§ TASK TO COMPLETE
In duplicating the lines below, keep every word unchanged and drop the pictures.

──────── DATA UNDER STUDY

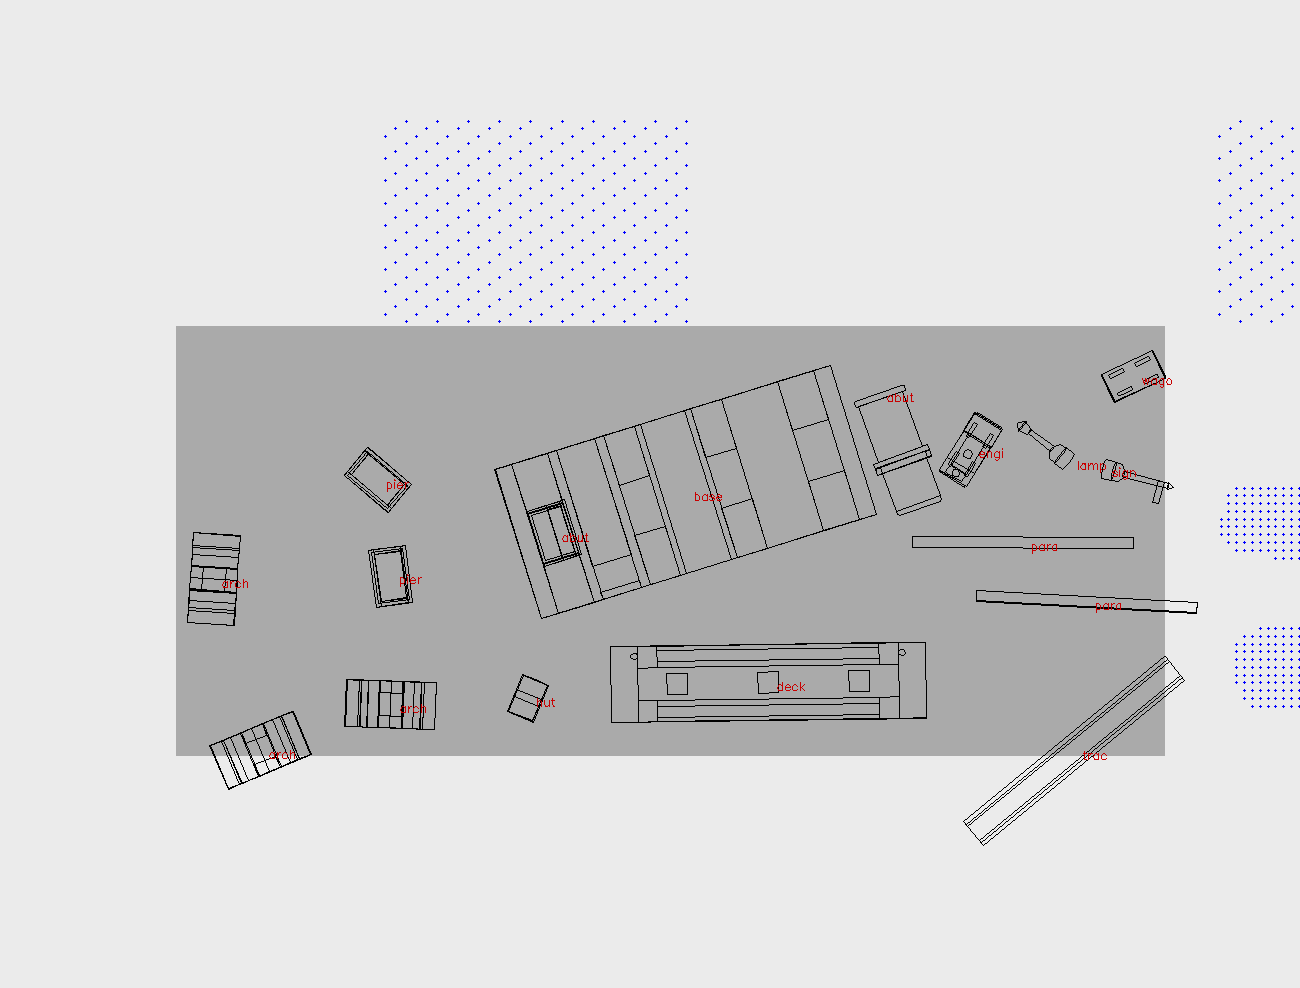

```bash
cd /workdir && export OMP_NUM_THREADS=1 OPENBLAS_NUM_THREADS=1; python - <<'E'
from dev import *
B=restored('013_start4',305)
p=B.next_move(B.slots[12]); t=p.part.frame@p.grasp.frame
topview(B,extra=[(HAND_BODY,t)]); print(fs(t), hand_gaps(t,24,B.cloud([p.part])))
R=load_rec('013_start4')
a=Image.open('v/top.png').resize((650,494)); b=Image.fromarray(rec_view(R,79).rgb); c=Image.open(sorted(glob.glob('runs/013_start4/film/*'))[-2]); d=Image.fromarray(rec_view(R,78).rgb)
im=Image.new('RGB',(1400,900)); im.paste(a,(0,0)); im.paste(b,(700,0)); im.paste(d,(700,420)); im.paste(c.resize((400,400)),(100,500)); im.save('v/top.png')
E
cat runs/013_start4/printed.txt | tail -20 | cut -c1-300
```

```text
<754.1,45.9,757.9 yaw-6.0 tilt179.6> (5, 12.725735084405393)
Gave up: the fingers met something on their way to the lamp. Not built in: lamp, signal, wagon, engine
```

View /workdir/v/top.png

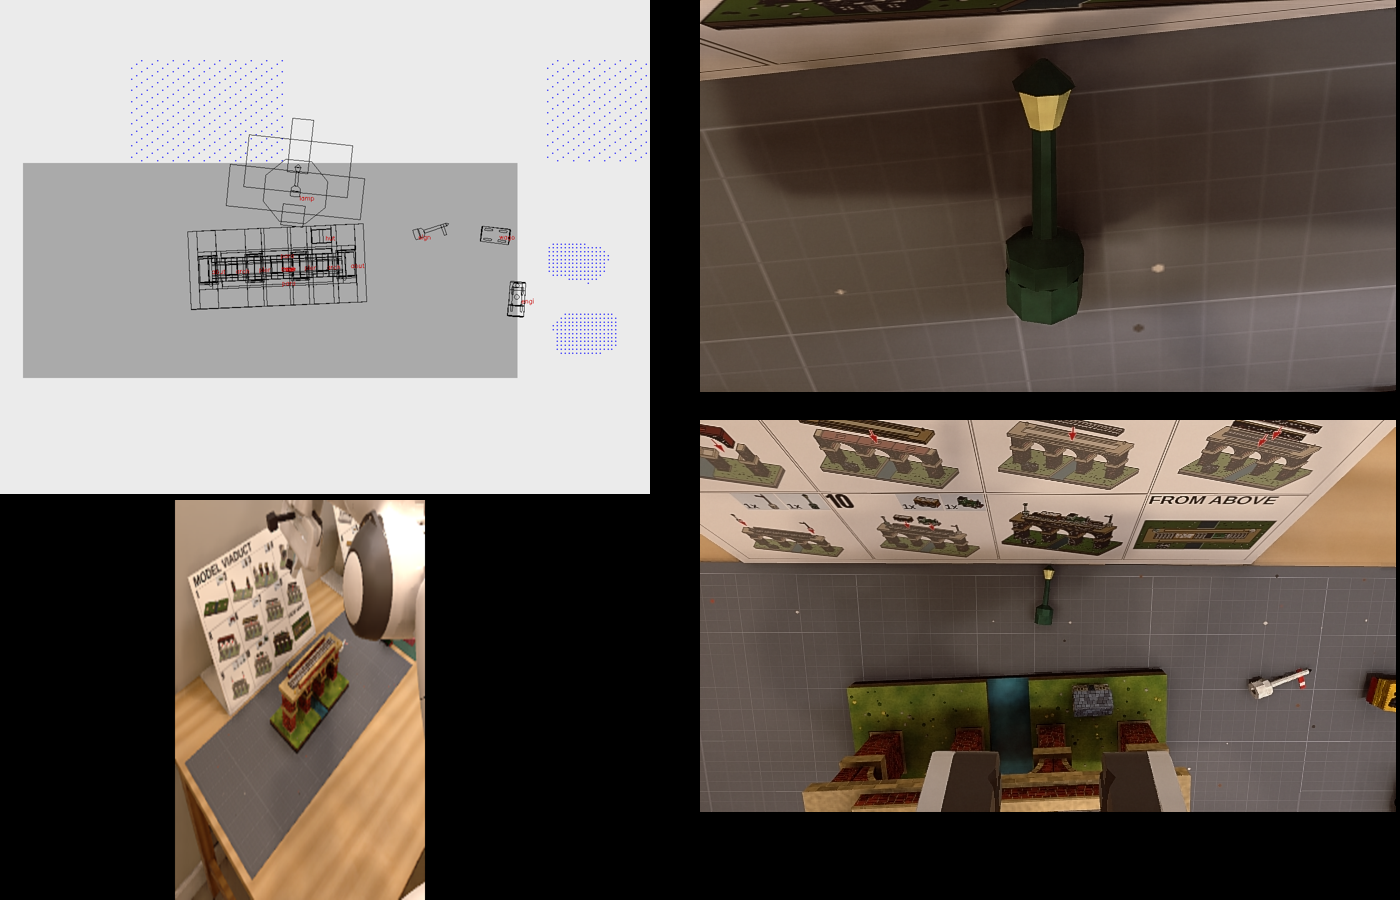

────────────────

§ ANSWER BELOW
```bash
cd /workdir && export OMP_NUM_THREADS=1 OPENBLAS_NUM_THREADS=1; python - <<'E'
from dev import *
B=restored('013_start4',305)
p=B.next_move(B.slots[12]); t=p.part.frame@p.grasp.frame
topview(B,extra=[(HAND_BODY,t)]); print(fs(t), hand_gaps(t,24,B.cloud([p.part])))
R=load_rec('013_start4')
a=Image.open('v/top.png').resize((650,494)); b=Image.fromarray(rec_view(R,79).rgb); c=Image.open(sorted(glob.glob('runs/013_start4/film/*'))[-2]); d=Image.fromarray(rec_view(R,78).rgb)
im=Image.new('RGB',(1400,900)); im.paste(a,(0,0)); im.paste(b,(700,0)); im.paste(d,(700,420)); im.paste(c.resize((400,400)),(100,500)); im.save('v/top.png')
E
cat runs/013_start4/printed.txt | tail -20 | cut -c1-300
```

```text
<754.1,45.9,757.9 yaw-6.0 tilt179.6> (5, 12.725735084405393)
Gave up: the fingers met something on their way to the lamp. Not built in: lamp, signal, wagon, engine
```

View /workdir/v/top.png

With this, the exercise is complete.